As a teenage feminist, I knew that a legal abortion was safer than childbirth. I knew that much – and not a whole lot else when it came to the politics of reproducetive health. Because I was lucky enough to be nearly 12 years older than my kid brother, I knew a thing or two about babies as well – but it was the sheer responsibility that has knocked the wind right out of me.
Because I’m not a big sister now. I’m a mother. I’m Head Bitch In Charge, to borrow a phrase. For now, Lev’s father and I are his world, and me more so, because I’m the one with the tasty, tasty milk.
It can be tiring and demoralizing and fun and awesome. It’s also difficult to deal with it while still dealing with the aftermath of childbirth.
The physical consequences, for me, are mostly OK – there’s nothing too terrifying about it, if it goes according to plan! Sure, I had some stitches and I’m still using pads (you basically have a really long period after you give birth), but I can still laugh about it (“Mommy needs to change her diaper and then she’ll change yours”) – it’s the emotional aftermath that has sucked. Any news of children getting mistreated or killed can result in sobbing, for example.
None of this is extraordinary. Millions of people go through it. They go through it in refugee camps and warzones just as frequently as they go through it in the leafy, crowded neighbourhoods of eastern Moscow. Nobody will give you a medal for going through with it either. And that’s normal too.
As feminists, we’re sick to death of the image of the self-sacrificial woman, yet being a feminist mother obviously means having to reconcile this fact with making certain sacrifices.

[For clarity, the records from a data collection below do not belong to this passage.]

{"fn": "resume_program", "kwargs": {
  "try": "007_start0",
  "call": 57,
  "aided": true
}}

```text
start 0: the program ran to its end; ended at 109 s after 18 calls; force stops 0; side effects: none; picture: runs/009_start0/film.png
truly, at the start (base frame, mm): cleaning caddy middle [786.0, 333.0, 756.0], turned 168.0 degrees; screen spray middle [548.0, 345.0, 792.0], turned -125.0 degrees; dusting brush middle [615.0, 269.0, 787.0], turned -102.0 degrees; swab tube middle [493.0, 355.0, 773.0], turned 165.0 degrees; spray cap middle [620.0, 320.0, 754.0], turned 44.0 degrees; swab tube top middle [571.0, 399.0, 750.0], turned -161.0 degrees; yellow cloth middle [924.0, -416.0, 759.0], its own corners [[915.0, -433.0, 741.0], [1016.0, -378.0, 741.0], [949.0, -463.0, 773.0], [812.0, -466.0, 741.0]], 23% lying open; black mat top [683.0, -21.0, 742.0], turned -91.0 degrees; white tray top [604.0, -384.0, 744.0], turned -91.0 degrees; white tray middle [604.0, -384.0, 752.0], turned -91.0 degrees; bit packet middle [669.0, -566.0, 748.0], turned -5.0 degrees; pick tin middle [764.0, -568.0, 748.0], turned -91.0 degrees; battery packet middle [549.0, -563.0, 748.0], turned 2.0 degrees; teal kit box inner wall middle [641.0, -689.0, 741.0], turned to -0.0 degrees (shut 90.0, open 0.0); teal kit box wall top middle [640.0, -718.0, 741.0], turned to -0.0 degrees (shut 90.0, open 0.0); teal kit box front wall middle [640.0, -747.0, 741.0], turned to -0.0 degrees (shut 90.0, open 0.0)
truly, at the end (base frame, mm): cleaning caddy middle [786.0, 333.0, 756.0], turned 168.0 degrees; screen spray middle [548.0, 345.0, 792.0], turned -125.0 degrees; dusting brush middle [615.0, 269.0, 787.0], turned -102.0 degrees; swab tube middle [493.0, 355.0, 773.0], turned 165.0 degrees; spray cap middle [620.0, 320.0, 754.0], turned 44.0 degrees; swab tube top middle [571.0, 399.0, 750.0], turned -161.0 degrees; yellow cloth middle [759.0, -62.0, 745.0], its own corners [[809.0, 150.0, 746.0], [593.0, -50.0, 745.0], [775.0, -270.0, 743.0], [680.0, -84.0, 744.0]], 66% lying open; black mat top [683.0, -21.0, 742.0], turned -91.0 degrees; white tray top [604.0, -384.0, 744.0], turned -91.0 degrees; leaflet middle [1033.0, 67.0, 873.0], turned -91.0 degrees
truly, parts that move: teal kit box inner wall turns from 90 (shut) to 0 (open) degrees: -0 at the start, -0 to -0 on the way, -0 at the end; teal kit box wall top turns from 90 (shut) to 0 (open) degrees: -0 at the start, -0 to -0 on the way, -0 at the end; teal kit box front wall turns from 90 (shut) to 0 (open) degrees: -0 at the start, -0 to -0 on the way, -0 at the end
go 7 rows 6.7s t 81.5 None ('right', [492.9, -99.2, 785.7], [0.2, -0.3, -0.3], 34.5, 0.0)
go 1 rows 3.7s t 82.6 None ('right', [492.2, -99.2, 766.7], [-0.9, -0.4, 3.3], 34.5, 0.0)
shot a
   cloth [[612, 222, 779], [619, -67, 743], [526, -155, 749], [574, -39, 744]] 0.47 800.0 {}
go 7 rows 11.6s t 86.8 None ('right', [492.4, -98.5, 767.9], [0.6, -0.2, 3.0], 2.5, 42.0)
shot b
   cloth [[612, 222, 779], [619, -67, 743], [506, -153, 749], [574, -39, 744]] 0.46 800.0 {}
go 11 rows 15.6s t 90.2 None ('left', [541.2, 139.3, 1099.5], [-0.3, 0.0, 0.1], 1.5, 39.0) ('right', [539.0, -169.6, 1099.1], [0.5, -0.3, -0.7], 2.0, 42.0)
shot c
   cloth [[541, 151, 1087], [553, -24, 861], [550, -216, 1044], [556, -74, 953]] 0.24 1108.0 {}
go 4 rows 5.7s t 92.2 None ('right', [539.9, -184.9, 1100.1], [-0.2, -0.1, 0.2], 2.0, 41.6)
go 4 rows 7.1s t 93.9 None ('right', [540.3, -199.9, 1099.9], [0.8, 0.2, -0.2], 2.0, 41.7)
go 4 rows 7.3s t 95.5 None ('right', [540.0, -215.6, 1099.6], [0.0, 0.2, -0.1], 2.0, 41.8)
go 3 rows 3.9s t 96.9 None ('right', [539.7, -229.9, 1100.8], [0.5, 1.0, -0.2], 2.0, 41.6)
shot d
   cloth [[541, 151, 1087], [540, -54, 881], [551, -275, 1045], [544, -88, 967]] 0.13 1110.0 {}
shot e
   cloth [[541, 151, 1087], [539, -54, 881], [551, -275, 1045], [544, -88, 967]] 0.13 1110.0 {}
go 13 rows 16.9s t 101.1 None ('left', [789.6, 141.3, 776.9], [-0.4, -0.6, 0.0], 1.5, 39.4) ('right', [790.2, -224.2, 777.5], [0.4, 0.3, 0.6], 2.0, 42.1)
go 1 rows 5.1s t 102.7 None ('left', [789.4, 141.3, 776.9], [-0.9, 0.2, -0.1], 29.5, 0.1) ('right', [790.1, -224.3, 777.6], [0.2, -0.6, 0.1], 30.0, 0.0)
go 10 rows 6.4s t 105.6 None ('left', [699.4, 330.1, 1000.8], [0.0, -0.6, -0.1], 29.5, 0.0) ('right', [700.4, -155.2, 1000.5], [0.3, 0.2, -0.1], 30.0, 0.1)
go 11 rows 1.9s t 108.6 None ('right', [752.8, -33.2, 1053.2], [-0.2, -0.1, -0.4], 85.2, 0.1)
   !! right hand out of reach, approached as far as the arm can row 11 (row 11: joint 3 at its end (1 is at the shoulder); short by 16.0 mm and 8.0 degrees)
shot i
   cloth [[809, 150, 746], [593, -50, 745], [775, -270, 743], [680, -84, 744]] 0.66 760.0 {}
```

It also means reconciling vulnerability with fearlessness – because the kid depends on you! You must do things on the kid’s behalf, and try to screw up as little as possible. Nobody else will do it for you – and you’re lucky if you’ve got a partner to help see it all through.
And you have also got to remain you. I’ve always been shallow and frivolous, for example, and won’t let go of those qualities without a fight. The first time I went out on my own after Lev was born – just a trip to the pharmacy and the grocery store – a pair of taxi drivers parked by the sidewalk made comments about my newly large breasts.
I came home elated. “I’m a sex object again!!!” I told my husband triumphantly. He told me that it was why he married me in the first place. Then we tried to eat while Lev started bawling for attention. Then it was suddenly two a.m., and I was lying awake, staring at the ceiling, and crying – because new details had emerged about the sinking of the “Bulgaria,” on which many children had died, as well as new details of the massacre in Norway.
Lev slept next to me – wearing a onesie with sailing motifs (because his dad and I like the sea and we like to project that stuff onto our newborn). I thought about how the parents of the children in Norway must have slept all of those years ago – restlessly, waiting for a cry that may or may not signal “feeding time!” Watching the shadows cast by the night-light on their children’s faces. Feeling their children’s tiny fingers grip theirs by reflex alone.
The other thing about being a feminist is this – you become one, because you realize that the world is kinda scary. There’s a lot of injustice in it, a lot of horror. Deciding to bring a kid into all that – well, it can be horrifying in and of itself. But you do it anyway – in my case, you do it because you are in love, and because you have hope.
And because big tits look good on you, of course.
P.S. In spite of being somewhat place-bound, I do hope to end up on a Crimean beach soon, together with Lev and the Man. I’ll tell you guys if we reach our sacred goal.